3. Suppose \(s\) is even. Then

(3)\[\begin{align} 0 \, (\text{mod} \, N) & = r^{s} - 1 \tag{definition of order} \\ & = (r^{s/2} - 1)(r^{s/2} + 1) \tag{Factoring} \end{align}\]

- Recall $r^{\phi(N)} \equiv 1 \, (\text{mod} \, N)$ by Euler's theorem.
- Thus $s | \phi(N)$.

4. Suppose further that neither \((r^{s/2} - 1)\) nor \((r^{s/2} + 1)\) is a multiple of \(N\). Then either \(\text{gcd}(r^{s/2} - 1, N)\) or \(\text{gcd}(r^{s/2} + 1, N)\) is a factor of \(N\), which gives us \(p\) and subsequently \(q\).

5. If either condition 3 or 4 fail, goto 1. The probability that steps 3 and 4 succeed is greater than \(1/2\). See Neilsen and Chuang Theorem A4.13.

Example

Factor \(N = 3 \cdot 5\).

N = 35   # number we are trying to factor

# Step 1
r = 17    # randomly choosen

# Step 2: Order find somehow
xs = [x for x in range(15)]
ys = [(r ** x) % N for x in xs]
plt.plot(xs, ys, marker='x')

[<matplotlib.lines.Line2D at 0x7efe50f5ebd0>]

# Step 3: order find somehow
s = 12 # manual inspection
# s is even, so we can continue
left, right = int(r ** (s / 2) - 1), int(r ** (s / 2) + 1)
left, right

(24137568, 24137570)

# Step 4: Check the multiple condition
print("Left multiple of N", left % N == 0)
print("Right multiple of N", right % N == 0)
math.gcd(left, N), math.gcd(right, N)

Left multiple of N False
Right multiple of N False

(7, 5)

# Step 5: return the primes
math.gcd(left, N), N / math.gcd(left, N)

(7, 5.0)

Putting it together

We can put the steps above together into an algorithm that reduces factoring to order finding.
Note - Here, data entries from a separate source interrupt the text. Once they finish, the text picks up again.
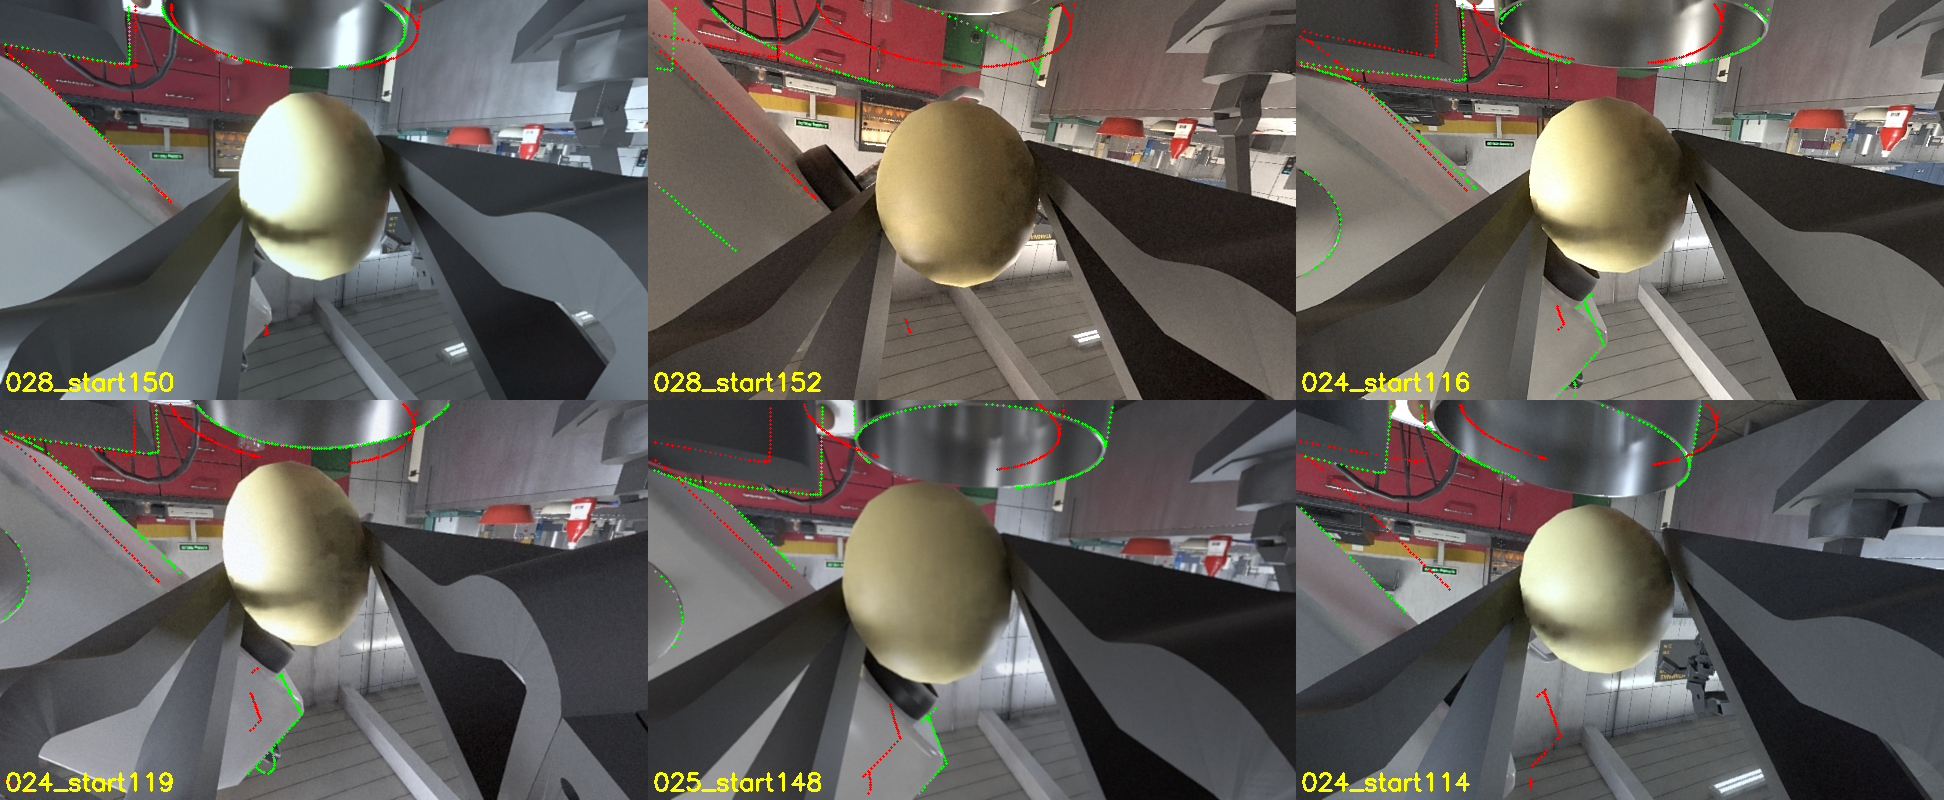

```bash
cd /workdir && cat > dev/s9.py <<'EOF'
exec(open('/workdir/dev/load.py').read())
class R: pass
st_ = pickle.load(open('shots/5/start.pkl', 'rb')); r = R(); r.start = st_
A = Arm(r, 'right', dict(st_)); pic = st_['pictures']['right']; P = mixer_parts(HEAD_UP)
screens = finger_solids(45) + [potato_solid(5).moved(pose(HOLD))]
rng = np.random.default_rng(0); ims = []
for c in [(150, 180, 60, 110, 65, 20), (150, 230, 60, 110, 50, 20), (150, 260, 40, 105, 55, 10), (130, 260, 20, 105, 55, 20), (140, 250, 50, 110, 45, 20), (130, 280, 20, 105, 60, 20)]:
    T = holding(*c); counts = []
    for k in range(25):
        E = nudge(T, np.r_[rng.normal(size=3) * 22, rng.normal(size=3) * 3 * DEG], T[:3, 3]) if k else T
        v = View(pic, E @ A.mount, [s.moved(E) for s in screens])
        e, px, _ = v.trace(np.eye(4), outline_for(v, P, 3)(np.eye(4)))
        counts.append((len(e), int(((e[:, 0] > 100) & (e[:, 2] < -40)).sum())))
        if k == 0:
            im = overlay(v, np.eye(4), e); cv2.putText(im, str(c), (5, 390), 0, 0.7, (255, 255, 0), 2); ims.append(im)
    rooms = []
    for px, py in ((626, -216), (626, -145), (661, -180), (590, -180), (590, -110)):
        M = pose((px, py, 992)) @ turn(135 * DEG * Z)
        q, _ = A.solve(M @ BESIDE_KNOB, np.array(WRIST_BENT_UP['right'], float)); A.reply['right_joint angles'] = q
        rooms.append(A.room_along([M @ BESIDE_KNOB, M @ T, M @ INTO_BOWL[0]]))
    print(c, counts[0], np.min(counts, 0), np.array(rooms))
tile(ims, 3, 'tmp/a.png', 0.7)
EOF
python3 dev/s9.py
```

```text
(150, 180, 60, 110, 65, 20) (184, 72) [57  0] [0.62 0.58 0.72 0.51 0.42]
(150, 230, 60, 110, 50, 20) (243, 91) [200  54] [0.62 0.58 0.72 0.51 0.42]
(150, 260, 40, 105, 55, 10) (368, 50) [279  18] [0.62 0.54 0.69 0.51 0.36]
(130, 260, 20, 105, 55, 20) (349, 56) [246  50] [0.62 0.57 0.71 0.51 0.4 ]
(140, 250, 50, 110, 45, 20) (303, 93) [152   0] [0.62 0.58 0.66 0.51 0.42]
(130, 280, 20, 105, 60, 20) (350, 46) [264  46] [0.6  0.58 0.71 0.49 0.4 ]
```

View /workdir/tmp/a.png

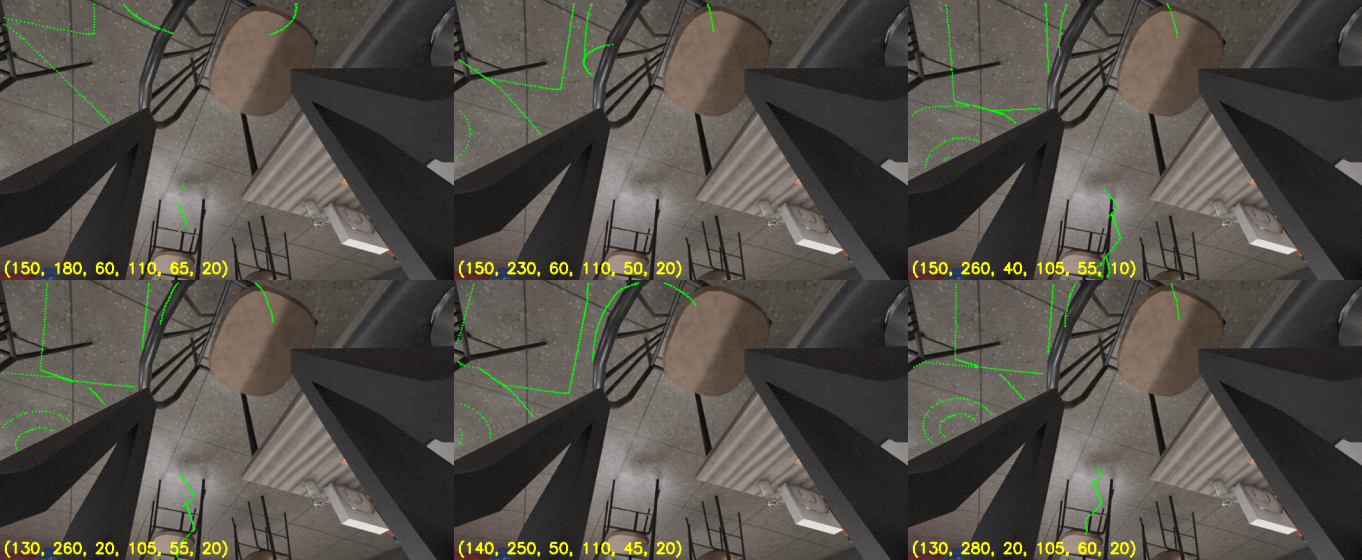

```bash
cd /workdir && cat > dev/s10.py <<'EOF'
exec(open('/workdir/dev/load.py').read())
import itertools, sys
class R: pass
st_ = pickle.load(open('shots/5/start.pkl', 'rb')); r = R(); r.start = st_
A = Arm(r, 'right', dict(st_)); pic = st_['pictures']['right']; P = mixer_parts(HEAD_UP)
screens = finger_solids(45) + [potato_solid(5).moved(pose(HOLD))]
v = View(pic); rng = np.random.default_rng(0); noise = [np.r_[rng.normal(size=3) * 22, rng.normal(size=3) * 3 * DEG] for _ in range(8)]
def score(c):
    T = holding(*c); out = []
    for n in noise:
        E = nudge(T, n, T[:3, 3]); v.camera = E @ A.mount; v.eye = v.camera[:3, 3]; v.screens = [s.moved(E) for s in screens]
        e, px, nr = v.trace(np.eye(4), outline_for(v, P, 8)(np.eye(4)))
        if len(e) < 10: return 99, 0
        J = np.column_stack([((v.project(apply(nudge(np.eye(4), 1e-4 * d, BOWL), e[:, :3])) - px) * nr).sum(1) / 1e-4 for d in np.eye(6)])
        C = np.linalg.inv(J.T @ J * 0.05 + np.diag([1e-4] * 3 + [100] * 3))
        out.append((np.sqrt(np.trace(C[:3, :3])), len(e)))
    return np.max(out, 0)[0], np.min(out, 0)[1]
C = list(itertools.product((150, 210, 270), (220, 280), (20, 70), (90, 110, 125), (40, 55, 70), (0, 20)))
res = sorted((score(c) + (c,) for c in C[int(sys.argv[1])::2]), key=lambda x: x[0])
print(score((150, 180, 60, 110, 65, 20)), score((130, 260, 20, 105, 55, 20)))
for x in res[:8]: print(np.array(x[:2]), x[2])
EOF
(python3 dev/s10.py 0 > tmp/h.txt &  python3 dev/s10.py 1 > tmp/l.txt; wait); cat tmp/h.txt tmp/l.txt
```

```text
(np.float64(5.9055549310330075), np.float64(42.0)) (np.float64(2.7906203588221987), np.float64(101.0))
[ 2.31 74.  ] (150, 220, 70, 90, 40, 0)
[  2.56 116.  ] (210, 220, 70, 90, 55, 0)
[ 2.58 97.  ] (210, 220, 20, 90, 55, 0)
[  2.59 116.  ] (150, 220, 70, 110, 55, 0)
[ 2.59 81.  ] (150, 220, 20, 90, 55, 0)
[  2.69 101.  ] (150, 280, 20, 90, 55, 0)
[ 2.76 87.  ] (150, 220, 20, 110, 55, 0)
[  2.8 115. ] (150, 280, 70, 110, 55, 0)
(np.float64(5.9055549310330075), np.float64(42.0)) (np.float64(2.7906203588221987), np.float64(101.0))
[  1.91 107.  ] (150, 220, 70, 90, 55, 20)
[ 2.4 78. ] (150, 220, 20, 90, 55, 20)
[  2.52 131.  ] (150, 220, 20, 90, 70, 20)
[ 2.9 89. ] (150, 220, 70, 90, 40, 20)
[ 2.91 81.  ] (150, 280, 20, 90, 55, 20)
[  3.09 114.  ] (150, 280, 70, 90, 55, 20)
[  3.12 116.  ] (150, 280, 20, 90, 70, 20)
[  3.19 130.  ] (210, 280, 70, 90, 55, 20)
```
def factor2_to_order(N: int, a: int, s: int) -> int:
    # Check that s is even
    if s % 2 != 0:
        print(s)
        return None
    
    guesses = [math.gcd(a**(s//2)-1, N), math.gcd(a**(s//2)+1, N)]
    for guess in guesses:
        # Check to see if guess is a factor
        if guess not in [1, N] and (N % guess) == 0:
            return guess